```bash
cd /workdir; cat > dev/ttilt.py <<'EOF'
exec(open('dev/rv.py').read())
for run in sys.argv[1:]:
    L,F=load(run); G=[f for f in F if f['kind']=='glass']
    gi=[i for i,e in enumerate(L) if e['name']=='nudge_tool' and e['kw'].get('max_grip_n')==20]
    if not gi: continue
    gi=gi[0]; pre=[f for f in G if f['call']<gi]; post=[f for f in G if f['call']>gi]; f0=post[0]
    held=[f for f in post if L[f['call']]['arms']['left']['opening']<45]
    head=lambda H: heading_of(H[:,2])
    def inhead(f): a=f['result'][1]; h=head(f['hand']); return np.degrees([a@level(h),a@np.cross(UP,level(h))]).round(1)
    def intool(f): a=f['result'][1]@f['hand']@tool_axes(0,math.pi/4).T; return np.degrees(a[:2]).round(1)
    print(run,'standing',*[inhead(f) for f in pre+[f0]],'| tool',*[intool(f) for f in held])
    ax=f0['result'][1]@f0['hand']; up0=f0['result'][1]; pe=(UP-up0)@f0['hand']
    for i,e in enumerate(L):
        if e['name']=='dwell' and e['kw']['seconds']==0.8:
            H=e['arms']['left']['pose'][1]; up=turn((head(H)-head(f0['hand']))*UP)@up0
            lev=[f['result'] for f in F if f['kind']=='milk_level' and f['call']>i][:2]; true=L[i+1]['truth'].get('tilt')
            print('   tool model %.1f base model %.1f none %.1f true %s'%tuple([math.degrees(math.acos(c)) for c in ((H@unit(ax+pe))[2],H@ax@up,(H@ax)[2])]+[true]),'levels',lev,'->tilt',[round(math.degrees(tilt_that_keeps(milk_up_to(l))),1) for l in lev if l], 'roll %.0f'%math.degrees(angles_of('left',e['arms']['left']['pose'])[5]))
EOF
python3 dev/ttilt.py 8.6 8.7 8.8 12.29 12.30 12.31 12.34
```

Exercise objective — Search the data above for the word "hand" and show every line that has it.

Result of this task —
    def inhead(f): a=f['result'][1]; h=head(f['hand']); return np.degrees([a@level(h),a@np.cross(UP,level(h))]).round(1)
    def intool(f): a=f['result'][1]@f['hand']@tool_axes(0,math.pi/4).T; return np.degrees(a[:2]).round(1)
    ax=f0['result'][1]@f0['hand']; up0=f0['result'][1]; pe=(UP-up0)@f0['hand']
            H=e['arms']['left']['pose'][1]; up=turn((head(H)-head(f0['hand']))*UP)@up0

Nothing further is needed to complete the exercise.